Chris and I are minimalists. We only want to have the bare necessities around. Now that does not mean the items in our home are not nice. Everything is very specifically chosen, but as minimalists we only have what we need, cherish, and truly want around. We are the opposite of packrats and hoarders. I just finished reading: “After a While You Just Get Used to It: A Tale of Family Clutter” by Gwendolyn Knapp — which made me think of my own childhood.
Knapp is very descriptive about her mom’s home, but in a nice way. You get the point that her mom is a hoarder. It is funny how you do not really know the world you live in until sometimes you are far away from it. Growing up I do not remember our house having a lot of crap in it. We did not have nice things, but there was not crap every where. The couch we had was gross, had many holes (thanks to the dogs), and was not what you would think of if you were looking at a couch. My mom would cover it with sheets, mostly because she did not want anyone to see what it really looked like.
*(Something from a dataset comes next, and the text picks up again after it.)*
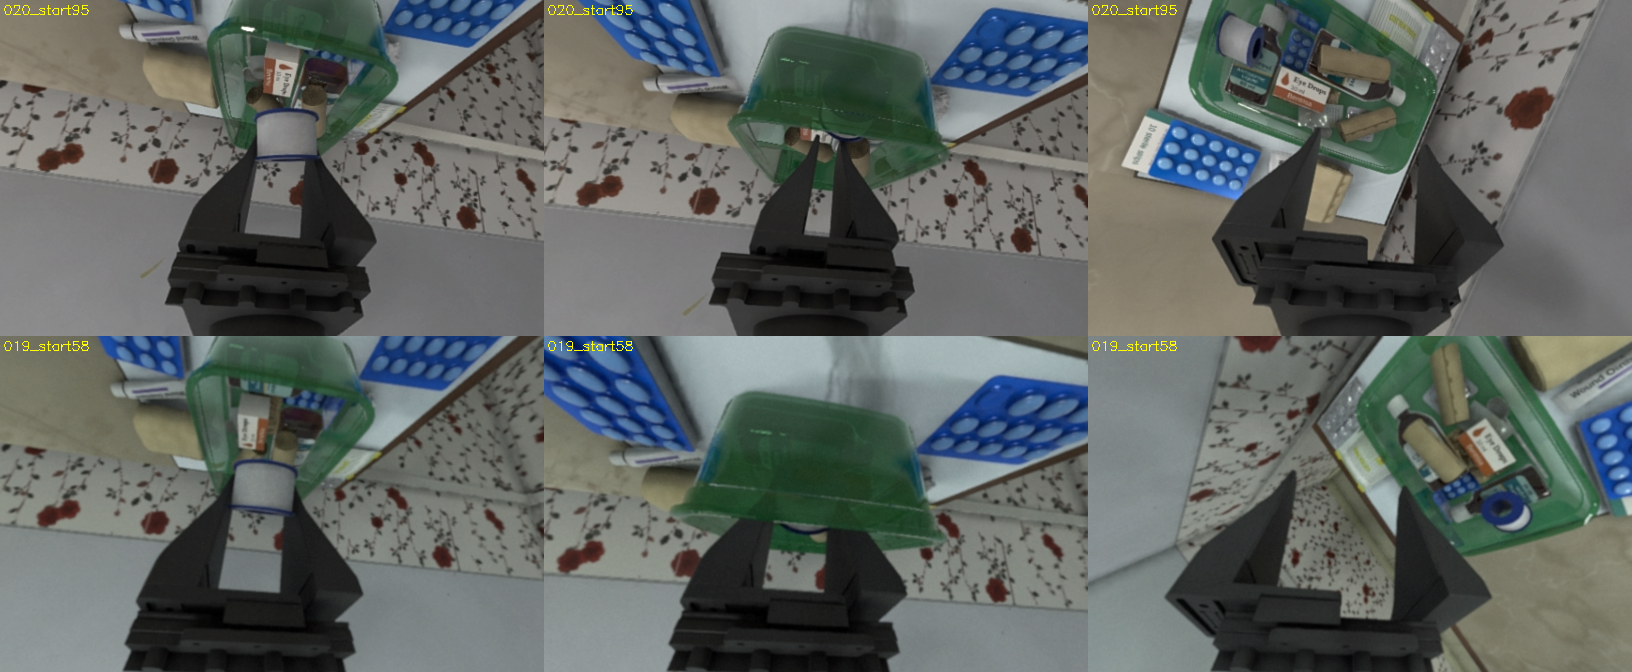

We were not hoarders, but I think looking back that my dad was a packrat. If you came into our house you would not see it. He kept it in his “office.” He had an office in the upstairs of our house. It was his area, and there were lots of papers. He kept everything. He also had an office/garage of sorts for his flailing business. There his packrat tendencies were with “tools.” My dad was a contractor. He had 100’s of every type of tool, and always found a reason he needed another. His garage was filled with money in the form of tools — money that should have been used to buy food to feed his family. Alas.
I remember when he passed on and we had to go through his possessions. We filled storage units that equaled the size of a two-car garage. This was not for furniture or clothes or belongings. It was for his tools and files. We took inventory of everything and had to go through it all. Sadly, most of it went into a dumpster (the files) and the tools given away or sold. There wasn’t anything that amounted to much. Sharing all of this brings me back to the point of: What do we keep and why do we keep it?
Chris and I have carefully selected the items in our home, we discuss together the merits of keeping or getting rid of things. We think through “why” we are keeping something. Does it have meaning? In a time where people want to feel like they belong, do you think that people use stuff to find meaning in their lives? That maybe surrounding themselves with things (whether trivial or meaningful) helps them feel less lonely and that they have more in their life? I often wonder that about my dad. What did all that stuff mean to him? I would rather hold the memories inside, and get the clutter out of my life.
There is a lot of my childhood I do not remember. Since my parents are no longer around it is hard to know what I was truly like as a baby, toddler, or even as I got older. Was I quiet, or sassy? Did I talk a lot? What was I like with my parents? Did I like to cuddle? I think about all of these things as I begin to think about the little boy who is going to join our family in around 10 weeks.
I have no idea if I got excited to see my parents when they came home from being away. I do remember we had three large picture windows in our front room (filled with plants) but still giving me access to look out the window at the trash truck, or my dad’s pickup truck arriving home. This video I found recently brought a huge smile to my face. While my house is not designed for a visible window/door to the driveway/garage, I hope regardless my son gets just as excited to see me.
Last Saturday was a gorgeous day in Portland. It was sunny and nearly sixty degrees. While the other side of the country in New England was about to get another downpour of snow, there were folks in Portland wearing flip flops. I was not one of them, but inside I cannot wait for the day for my toes to spread wide and enjoy some warm sunshine. After a day of hopping around to a few of my favorite places in Portland, we came home so I could go for a run.
A little background — my treadmill died recently. Either I ran on it so much that I broke the main support bar, or Nordic Track just makes shitty treadmills. In any case, the only two options to fix it were to have a welder come out to our house, or for Nordic Track to replace the treadmill. Note to each of you that might be as crazy as I am, if you use a treadmill often, purchase the warranty. In October, we decided to extend the warranty. The treadmill fix it guy frequents our house a few times a year, and with the $150 a year warranty we do not pay for a single part or his time. If we had not paid the $150, we would have had to shell out the cash for a brand new treadmill.
So Saturday. Chris drops me off at home so I could go for a run, and he heads off to do a few more errands. I am in the middle of a really good book, and after hitting 8 miles, I feel great, Chris is not home yet, and I am loving the feel of my new treadmill. So I keep running. By mile 10, I am reminded that Sunday morning is a half marathon that I wanted to do in a neighboring town. I realize I never registered, and even if I had, I should be taking a chill day before a race. So since I have already run 10 miles I decide I might as well just keep going. Chris still is not home yet, and I still feel great, and I would love to finish my book.
Chris drives into the garage as I hit 11.5 miles, and cannot believe what I am doing. His happy, crazy wife. I finish my book at 12.5 miles and push through to 13.1 miles to complete a half marathon on my treadmill. Definitely easier than around the city, but still a good, solid workout. 1 hour 41 minutes is not too shabby.